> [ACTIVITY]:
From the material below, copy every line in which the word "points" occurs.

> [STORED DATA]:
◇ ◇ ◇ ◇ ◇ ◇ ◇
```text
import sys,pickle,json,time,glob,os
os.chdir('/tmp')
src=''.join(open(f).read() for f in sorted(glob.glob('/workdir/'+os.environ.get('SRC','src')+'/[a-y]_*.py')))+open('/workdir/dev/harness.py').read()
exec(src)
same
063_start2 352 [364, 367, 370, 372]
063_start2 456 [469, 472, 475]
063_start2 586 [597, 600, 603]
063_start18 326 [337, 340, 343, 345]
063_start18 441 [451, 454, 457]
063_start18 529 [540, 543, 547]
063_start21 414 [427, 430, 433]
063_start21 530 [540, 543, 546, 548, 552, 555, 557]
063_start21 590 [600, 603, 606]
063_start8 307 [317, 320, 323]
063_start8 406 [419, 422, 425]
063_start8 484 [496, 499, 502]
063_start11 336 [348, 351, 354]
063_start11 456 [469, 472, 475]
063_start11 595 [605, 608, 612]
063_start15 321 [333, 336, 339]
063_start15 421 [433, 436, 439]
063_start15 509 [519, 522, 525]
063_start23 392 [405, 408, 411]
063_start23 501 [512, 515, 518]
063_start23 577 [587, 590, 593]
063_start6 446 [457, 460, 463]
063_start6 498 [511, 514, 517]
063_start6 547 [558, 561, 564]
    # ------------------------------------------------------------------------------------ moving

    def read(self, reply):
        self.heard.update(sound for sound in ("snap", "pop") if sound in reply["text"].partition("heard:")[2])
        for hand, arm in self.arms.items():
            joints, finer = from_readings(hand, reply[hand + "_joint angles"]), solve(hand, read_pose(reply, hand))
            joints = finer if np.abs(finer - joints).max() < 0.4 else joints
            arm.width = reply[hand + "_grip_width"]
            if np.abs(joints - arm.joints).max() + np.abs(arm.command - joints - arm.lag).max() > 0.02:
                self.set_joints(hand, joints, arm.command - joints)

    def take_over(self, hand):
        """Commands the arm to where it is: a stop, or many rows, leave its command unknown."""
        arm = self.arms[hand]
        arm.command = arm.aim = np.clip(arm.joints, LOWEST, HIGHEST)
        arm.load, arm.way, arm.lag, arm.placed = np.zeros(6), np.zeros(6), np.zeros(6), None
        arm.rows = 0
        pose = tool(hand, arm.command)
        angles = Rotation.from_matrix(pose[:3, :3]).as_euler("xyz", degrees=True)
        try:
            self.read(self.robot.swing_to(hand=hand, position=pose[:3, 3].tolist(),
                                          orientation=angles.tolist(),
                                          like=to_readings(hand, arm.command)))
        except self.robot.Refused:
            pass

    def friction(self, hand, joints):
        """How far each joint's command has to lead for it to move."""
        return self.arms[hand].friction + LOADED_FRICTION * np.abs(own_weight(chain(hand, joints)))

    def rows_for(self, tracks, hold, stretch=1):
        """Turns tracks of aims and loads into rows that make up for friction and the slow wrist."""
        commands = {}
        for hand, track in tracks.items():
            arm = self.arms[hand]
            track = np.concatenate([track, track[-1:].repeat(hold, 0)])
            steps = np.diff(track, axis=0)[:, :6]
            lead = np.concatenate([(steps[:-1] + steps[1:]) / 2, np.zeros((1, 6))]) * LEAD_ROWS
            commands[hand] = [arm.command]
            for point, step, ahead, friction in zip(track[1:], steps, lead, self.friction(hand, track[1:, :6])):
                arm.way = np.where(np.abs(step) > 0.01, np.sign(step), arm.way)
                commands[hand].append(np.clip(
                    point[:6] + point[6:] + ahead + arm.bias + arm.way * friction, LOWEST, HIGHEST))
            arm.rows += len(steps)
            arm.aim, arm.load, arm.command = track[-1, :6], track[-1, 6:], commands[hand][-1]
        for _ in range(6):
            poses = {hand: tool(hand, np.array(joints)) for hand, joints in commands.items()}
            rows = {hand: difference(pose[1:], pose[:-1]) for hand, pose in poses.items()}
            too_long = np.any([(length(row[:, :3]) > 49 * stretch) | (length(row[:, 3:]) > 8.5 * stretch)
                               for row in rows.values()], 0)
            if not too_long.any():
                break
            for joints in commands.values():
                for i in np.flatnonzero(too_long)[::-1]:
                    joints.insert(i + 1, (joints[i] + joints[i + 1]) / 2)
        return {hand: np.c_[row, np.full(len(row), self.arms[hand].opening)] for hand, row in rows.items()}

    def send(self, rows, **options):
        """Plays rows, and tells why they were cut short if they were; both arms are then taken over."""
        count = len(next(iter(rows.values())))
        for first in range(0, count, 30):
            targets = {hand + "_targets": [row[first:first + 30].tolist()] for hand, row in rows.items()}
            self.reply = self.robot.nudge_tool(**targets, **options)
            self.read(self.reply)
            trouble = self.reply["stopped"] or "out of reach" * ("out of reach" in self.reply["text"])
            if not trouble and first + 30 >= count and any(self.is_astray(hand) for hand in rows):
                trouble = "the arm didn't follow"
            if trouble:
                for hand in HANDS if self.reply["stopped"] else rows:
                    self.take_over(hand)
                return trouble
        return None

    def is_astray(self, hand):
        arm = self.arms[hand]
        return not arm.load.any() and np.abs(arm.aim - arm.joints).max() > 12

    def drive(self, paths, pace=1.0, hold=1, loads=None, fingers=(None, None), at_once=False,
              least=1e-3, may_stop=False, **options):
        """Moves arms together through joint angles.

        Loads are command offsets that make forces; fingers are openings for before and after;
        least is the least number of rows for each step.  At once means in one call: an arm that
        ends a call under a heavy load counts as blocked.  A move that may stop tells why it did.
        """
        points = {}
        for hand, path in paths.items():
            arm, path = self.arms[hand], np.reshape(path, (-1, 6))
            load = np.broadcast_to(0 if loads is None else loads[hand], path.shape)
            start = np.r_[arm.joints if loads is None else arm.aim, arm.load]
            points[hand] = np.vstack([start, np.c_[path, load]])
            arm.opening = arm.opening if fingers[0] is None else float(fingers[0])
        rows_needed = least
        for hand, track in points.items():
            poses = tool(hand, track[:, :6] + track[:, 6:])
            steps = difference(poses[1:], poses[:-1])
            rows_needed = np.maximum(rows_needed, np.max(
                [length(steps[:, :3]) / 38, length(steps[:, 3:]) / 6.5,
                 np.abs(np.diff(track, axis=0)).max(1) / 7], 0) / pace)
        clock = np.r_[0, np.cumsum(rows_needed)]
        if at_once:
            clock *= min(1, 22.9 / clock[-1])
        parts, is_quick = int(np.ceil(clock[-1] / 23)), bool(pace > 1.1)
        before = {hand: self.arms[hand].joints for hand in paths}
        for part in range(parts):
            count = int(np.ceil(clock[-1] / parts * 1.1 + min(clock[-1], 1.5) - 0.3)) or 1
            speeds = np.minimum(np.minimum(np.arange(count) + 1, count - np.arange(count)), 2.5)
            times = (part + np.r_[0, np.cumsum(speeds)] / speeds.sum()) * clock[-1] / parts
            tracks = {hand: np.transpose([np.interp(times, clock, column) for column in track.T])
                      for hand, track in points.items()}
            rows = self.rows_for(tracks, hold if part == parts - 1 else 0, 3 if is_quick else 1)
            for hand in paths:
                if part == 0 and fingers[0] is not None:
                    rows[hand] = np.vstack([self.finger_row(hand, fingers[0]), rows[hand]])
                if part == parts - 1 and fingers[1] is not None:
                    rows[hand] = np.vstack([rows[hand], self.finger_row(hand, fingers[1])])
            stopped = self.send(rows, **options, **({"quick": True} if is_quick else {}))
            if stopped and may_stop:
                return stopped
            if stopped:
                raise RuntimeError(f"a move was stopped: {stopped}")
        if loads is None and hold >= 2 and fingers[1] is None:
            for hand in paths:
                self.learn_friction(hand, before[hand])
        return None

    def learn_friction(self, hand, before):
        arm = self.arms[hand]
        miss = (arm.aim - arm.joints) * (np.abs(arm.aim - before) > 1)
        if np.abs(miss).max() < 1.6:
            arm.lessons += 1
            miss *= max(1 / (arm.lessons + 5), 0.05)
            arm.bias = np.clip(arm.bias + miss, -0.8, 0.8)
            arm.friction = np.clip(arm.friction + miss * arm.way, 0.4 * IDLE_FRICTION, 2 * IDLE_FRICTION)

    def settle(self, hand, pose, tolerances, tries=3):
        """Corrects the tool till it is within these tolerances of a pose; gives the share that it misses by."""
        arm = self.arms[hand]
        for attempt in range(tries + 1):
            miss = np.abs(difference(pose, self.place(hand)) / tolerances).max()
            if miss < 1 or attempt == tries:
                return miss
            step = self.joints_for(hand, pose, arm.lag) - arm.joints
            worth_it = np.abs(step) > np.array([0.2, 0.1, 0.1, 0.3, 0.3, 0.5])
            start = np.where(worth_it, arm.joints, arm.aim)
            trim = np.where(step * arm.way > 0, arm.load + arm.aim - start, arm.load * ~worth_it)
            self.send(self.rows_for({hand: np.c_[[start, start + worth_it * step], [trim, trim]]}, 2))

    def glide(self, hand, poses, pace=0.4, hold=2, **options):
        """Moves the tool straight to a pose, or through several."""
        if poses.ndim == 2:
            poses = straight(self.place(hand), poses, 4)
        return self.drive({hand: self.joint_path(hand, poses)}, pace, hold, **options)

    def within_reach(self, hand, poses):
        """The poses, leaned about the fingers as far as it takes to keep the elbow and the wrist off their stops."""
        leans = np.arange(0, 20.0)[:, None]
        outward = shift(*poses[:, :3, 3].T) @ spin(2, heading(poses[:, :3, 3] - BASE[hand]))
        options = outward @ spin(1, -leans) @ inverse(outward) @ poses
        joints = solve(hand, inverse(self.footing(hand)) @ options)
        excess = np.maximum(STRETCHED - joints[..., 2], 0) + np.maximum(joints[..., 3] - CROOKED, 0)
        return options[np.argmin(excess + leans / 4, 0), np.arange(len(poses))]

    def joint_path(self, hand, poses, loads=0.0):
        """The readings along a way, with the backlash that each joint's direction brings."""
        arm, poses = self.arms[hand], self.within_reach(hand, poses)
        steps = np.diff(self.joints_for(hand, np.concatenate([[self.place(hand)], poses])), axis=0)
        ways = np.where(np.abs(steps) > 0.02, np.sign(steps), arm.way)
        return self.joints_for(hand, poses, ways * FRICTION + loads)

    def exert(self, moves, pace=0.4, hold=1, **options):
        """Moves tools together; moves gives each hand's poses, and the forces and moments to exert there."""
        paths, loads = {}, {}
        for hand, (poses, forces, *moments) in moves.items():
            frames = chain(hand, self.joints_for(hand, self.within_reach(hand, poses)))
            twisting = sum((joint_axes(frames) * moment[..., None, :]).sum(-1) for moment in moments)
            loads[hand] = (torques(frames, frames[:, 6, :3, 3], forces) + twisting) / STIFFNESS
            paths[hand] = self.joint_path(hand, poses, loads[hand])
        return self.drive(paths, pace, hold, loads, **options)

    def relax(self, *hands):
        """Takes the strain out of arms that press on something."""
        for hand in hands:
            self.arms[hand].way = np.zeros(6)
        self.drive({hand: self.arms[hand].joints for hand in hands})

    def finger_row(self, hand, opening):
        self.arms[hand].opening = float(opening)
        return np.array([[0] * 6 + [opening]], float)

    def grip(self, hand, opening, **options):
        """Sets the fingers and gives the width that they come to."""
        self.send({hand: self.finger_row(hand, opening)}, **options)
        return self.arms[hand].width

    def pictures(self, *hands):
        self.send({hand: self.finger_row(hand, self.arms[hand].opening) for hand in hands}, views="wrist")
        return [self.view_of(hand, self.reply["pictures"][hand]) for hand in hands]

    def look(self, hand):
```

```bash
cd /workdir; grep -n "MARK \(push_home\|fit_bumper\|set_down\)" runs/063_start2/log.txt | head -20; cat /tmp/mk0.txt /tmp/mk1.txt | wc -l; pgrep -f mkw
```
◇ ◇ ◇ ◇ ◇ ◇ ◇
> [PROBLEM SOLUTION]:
        points = {}
            points[hand] = np.vstack([start, np.c_[path, load]])
        for hand, track in points.items():
                      for hand, track in points.items()}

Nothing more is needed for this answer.